Estaba en la cafetería de Bellas Artes. Se me acercó una
mujer que era la personificación de la beldad.
— ¡Hola! ¿Eres
Sotirios?
– ¡Sí!
—Soy Mercedes,
¿sabes?, del concurso.
La abracé efusivamente y entablé una amena conversación.
Ella tenía el pelo rubio, sedoso. Sus ojos pardos radiantes,
grandes, cristalinos, te deslumbraban y
te sumergían en un mundo de fantasía y belleza. Su carita tersa,
límpida, emanaba frescura como cuando la primavera está en su máximo auge. En
su comisura de labios de color rosa se reflejaba una doble hilera de dientes
perfectos, blanquísimos como el marfil.
—Sabes, Soti, soy una admiradora de tus cuentos
personalmente me parecen geniales.
—A mí me gustan también los tuyos.
—Es verdad que puedes diseñar cualquier cuento en cuestión
de minutos.
Sin preámbulos cogí papel y lápiz y empecé a escribir. Cuando casi estaba terminado se lo di a leer.
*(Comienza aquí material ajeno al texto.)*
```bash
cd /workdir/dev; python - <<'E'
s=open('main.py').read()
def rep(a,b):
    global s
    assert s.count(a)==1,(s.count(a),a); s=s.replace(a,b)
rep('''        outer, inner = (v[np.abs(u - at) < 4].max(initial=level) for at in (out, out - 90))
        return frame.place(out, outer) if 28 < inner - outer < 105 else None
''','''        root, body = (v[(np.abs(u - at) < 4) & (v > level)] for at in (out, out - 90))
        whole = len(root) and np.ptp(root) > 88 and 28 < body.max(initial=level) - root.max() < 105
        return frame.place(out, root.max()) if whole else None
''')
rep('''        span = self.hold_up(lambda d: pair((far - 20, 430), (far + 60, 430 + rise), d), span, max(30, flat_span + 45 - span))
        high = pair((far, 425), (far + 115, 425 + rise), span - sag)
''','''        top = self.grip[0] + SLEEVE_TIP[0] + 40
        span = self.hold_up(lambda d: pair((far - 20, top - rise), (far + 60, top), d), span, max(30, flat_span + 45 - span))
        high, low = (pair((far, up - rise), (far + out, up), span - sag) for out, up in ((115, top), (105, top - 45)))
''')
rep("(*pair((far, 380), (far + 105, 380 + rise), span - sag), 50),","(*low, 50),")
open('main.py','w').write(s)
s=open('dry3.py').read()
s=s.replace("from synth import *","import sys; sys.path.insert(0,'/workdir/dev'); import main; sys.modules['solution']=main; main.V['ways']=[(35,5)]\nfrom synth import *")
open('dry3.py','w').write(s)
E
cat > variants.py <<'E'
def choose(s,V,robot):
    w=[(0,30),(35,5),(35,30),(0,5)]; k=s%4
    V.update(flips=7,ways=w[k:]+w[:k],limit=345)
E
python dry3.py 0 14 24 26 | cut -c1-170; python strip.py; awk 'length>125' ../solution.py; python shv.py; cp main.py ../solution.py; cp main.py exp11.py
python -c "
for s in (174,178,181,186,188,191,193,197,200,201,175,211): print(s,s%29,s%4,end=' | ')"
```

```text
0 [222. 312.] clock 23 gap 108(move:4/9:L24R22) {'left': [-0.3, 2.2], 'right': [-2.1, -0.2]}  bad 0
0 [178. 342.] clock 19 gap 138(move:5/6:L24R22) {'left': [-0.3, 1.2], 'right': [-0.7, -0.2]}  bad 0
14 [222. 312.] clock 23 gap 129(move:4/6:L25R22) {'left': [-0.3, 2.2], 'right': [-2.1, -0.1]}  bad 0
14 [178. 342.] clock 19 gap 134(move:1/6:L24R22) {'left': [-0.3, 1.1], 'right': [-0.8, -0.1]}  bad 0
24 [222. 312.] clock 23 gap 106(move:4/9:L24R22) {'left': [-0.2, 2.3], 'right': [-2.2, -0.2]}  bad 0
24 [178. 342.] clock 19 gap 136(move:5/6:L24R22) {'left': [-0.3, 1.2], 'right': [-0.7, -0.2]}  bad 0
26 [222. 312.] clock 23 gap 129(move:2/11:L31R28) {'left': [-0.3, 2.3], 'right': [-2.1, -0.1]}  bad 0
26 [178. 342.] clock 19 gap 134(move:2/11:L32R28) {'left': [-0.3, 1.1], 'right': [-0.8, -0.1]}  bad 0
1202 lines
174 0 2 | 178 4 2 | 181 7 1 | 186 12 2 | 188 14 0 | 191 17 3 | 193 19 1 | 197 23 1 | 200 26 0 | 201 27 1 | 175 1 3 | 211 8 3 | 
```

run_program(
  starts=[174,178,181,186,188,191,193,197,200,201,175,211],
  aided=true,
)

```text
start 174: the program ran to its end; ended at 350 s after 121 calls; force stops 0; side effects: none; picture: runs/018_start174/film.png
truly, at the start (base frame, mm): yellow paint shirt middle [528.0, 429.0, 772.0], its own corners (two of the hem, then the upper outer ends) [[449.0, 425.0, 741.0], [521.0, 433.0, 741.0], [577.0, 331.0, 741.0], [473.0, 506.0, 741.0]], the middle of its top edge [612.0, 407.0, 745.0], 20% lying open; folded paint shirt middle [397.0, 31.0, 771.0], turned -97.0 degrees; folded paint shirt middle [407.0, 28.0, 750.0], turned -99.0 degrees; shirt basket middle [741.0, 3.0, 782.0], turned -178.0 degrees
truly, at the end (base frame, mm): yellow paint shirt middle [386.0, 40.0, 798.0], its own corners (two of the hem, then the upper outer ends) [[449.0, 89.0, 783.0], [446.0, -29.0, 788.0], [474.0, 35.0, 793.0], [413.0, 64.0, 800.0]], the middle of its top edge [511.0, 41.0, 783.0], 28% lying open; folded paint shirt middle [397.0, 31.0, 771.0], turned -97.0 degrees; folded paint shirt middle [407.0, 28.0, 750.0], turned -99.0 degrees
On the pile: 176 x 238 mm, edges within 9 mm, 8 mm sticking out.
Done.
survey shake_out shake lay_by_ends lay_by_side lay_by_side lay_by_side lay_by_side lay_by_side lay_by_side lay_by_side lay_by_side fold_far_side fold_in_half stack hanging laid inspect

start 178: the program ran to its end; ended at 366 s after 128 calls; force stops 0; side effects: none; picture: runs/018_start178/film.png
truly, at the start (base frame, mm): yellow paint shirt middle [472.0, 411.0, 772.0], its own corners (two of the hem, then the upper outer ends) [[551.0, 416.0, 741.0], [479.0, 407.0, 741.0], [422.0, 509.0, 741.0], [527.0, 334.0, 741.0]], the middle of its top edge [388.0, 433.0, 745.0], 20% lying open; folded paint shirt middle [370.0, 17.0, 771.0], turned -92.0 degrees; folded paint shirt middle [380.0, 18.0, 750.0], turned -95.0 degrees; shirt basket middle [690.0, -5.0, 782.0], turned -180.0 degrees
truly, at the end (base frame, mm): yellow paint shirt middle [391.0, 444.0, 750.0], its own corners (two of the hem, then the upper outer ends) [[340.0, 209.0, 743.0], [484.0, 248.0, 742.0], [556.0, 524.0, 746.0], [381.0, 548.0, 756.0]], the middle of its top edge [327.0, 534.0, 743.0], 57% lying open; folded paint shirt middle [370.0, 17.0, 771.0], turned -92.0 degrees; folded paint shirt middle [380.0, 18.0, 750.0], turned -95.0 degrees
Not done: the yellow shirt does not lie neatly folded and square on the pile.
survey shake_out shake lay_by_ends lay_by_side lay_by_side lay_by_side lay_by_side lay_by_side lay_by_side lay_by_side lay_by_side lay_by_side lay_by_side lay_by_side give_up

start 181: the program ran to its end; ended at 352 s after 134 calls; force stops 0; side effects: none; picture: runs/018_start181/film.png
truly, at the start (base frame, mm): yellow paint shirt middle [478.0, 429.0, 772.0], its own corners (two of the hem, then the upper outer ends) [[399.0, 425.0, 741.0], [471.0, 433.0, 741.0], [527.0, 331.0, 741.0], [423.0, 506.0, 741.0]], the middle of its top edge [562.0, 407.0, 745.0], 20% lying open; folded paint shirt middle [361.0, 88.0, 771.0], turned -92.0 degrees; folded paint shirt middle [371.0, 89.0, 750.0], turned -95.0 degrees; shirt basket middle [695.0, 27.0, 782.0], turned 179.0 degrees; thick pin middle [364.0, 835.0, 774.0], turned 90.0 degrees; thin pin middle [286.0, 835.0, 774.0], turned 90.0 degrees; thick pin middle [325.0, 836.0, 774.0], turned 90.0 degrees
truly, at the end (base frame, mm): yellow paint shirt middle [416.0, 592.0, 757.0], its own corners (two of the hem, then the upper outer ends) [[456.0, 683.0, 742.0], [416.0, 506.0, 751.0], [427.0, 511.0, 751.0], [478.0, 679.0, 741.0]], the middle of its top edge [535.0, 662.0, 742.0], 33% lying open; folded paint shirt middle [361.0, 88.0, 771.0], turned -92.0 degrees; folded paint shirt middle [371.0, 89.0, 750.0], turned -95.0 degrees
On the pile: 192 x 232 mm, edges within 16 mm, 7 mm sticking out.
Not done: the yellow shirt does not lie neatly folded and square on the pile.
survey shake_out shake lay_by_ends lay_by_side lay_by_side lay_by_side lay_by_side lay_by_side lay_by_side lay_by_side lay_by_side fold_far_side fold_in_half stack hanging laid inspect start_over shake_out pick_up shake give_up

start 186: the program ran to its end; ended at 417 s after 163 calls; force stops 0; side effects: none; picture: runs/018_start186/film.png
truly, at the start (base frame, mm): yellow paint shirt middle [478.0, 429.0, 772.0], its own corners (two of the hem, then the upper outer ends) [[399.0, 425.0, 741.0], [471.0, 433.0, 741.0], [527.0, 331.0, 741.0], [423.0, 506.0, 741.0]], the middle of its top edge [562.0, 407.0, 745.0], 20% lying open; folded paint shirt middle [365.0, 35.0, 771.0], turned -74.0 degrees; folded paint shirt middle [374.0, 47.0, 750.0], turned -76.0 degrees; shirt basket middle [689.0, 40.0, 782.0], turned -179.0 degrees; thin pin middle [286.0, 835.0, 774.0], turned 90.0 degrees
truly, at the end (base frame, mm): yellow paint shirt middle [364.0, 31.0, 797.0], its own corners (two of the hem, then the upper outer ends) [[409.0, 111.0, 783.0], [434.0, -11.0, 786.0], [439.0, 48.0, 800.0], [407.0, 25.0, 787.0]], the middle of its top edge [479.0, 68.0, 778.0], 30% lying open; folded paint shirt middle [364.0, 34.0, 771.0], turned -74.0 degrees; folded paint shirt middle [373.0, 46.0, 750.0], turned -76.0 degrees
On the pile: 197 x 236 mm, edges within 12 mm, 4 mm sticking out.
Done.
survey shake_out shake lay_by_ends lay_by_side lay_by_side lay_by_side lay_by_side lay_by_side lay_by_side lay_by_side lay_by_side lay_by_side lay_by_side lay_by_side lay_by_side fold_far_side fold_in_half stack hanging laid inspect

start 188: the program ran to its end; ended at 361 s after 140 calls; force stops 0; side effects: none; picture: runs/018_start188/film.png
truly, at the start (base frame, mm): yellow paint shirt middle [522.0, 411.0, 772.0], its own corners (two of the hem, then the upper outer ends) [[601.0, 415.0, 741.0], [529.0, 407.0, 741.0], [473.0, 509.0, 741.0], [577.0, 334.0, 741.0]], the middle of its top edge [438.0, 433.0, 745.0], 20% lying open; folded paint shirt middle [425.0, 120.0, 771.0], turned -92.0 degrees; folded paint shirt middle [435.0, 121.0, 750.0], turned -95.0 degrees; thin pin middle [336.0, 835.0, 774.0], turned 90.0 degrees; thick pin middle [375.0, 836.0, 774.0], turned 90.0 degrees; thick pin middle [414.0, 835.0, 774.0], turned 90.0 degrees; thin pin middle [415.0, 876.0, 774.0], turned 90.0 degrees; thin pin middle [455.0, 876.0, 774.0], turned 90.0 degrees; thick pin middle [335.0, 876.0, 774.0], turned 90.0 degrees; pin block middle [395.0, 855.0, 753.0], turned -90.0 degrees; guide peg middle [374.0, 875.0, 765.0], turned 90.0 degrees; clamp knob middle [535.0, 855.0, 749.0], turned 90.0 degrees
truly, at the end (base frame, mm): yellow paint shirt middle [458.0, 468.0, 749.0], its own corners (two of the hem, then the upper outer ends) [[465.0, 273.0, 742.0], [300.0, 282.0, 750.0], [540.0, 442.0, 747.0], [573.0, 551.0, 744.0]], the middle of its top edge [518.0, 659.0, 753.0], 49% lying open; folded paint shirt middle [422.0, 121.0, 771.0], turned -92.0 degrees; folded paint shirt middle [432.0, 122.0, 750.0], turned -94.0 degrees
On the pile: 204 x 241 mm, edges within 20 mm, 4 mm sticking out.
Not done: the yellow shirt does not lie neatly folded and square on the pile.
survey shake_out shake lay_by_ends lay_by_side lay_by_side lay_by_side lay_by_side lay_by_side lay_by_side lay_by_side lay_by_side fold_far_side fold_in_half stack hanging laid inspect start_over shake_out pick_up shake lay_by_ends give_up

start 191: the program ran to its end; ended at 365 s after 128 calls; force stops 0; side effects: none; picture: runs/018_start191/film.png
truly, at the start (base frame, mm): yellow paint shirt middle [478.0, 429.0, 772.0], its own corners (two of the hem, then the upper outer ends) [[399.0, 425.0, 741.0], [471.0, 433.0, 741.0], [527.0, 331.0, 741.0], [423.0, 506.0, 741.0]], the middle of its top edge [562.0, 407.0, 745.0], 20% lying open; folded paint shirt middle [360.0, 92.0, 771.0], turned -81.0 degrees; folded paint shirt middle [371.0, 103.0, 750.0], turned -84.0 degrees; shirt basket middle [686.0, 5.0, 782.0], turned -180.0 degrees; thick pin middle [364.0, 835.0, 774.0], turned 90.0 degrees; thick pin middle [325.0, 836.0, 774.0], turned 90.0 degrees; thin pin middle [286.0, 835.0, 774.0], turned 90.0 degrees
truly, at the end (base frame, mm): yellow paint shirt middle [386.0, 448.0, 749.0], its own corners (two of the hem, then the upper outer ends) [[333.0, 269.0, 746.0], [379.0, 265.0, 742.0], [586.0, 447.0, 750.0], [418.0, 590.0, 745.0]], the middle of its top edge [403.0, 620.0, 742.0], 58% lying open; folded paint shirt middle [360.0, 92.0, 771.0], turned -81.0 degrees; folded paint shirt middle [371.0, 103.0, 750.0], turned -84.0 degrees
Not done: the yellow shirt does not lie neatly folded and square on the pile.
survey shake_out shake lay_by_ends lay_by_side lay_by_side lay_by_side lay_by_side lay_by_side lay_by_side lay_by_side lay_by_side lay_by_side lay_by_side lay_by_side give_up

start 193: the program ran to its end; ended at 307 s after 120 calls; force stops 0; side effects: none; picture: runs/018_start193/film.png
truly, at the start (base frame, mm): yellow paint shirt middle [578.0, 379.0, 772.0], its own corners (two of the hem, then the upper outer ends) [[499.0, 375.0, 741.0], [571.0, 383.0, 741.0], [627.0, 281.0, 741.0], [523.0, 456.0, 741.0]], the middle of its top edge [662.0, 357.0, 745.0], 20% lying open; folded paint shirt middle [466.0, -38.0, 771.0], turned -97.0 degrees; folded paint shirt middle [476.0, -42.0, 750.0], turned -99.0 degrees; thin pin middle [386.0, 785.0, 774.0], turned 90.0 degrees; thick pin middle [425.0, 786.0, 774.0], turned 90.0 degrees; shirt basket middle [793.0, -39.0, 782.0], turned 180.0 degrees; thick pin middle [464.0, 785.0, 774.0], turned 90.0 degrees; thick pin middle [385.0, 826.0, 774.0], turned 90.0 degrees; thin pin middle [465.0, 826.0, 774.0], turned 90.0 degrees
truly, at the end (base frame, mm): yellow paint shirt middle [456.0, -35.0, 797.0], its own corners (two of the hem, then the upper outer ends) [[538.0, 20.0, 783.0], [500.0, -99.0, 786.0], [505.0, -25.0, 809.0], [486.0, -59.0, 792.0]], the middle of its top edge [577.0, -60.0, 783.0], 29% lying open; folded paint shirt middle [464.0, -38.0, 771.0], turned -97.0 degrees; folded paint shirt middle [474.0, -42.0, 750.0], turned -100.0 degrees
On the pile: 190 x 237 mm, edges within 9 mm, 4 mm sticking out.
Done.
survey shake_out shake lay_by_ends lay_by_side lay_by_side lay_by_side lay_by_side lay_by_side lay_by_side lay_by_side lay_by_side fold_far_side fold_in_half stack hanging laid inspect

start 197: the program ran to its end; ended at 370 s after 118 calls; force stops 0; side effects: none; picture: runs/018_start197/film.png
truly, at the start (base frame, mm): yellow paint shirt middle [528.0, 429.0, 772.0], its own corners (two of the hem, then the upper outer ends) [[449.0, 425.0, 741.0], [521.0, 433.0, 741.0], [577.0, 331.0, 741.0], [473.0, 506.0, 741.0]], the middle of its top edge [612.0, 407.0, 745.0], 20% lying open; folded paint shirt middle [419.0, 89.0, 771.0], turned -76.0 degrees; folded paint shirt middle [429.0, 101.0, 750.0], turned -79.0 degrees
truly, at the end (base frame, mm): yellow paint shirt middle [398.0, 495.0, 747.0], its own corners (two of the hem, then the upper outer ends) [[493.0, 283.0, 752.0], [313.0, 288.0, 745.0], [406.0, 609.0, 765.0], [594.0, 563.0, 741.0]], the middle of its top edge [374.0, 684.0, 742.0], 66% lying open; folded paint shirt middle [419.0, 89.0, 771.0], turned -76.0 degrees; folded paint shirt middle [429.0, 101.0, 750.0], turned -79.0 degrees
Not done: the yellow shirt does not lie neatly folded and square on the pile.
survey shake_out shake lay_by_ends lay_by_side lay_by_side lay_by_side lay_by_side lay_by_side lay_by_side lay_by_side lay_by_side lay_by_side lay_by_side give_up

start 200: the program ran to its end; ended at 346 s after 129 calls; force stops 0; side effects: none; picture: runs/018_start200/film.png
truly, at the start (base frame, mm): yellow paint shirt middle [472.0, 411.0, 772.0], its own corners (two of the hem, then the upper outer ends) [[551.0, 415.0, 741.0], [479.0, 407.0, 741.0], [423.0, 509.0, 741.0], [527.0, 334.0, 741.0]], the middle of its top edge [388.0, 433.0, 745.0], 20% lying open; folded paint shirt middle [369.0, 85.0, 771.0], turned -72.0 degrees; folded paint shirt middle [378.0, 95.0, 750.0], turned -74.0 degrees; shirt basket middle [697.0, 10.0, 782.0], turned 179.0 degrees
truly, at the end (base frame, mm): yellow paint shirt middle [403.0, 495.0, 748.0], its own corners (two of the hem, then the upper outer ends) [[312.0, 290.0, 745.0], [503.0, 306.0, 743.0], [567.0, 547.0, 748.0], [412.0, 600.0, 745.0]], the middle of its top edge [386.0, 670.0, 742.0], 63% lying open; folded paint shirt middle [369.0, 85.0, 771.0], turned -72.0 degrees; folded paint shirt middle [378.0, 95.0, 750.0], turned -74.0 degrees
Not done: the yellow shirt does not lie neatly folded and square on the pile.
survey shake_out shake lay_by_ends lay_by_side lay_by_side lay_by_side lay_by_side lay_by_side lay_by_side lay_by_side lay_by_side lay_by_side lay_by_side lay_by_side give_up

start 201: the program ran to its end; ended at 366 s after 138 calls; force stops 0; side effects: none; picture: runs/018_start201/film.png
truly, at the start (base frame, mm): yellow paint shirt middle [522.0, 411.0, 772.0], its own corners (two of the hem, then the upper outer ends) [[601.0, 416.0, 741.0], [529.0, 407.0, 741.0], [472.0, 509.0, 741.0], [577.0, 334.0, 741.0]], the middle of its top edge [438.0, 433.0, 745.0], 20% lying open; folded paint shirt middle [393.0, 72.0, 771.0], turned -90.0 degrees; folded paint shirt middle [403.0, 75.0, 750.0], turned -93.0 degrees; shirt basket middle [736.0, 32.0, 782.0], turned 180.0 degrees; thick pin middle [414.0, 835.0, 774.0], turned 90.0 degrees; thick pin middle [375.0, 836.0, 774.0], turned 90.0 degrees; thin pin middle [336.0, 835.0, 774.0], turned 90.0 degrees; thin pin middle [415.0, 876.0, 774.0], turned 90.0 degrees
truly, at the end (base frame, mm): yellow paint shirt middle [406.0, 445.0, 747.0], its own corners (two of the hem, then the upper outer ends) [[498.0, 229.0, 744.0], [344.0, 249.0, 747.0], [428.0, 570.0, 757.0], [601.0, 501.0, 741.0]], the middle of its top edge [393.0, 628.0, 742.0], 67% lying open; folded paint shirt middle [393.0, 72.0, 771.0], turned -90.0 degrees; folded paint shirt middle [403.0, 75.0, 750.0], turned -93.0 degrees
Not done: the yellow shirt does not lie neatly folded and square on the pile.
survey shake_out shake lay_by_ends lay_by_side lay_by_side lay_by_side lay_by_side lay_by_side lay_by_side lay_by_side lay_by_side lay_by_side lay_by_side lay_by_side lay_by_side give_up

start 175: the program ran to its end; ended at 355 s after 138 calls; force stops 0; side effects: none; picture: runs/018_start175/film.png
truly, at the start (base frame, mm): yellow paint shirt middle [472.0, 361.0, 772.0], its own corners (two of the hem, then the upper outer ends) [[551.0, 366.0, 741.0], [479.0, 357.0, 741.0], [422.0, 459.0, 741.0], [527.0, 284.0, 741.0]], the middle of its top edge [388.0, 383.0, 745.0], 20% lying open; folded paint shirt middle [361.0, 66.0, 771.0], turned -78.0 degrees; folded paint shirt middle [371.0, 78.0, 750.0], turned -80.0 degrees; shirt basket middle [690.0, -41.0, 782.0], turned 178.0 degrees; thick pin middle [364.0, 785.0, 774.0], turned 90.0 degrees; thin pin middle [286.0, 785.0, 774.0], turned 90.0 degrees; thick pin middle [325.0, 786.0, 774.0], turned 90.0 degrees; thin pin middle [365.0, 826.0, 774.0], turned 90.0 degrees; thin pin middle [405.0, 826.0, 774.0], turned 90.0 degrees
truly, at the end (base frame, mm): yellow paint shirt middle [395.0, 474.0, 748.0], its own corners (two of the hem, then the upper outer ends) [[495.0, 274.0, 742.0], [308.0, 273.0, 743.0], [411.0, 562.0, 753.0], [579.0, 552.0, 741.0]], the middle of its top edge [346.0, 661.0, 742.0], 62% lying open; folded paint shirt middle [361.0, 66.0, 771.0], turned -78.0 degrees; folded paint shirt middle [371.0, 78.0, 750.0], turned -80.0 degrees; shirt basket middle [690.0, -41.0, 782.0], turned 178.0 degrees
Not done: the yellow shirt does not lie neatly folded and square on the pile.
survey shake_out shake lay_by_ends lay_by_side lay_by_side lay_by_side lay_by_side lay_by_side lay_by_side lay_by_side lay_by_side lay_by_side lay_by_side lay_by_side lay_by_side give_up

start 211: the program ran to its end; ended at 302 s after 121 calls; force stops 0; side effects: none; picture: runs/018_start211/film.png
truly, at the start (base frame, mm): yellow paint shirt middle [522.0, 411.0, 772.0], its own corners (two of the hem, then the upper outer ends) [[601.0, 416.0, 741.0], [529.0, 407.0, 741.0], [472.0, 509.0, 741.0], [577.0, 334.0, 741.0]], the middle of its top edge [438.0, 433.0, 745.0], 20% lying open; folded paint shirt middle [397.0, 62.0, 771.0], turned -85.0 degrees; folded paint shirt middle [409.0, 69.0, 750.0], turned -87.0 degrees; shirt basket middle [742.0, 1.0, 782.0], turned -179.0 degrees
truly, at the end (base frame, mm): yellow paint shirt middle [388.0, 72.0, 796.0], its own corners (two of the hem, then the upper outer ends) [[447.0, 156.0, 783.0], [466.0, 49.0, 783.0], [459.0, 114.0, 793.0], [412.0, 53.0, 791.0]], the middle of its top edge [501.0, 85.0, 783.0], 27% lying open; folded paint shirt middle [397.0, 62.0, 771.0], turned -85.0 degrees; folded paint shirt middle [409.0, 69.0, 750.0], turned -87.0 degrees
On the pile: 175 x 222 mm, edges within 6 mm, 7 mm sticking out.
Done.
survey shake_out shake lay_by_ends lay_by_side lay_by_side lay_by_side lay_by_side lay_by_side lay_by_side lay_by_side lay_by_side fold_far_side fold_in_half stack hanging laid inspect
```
Sus mejillas se sonrosaron. Se quedó aturullada, sabía cualquier cosa que iba a
decir se impregnaría en el papel. Finalmente dijo:
— ¿Esto no lo mandarás al concurso?
—Me gustaría no hacerlo, pero no tengo otra solución.
Nos quedamos mirándonos con ojos risueños. Lo único que
faltaba era un pianista negro para decirle:
—Tócalo otra vez, Sam.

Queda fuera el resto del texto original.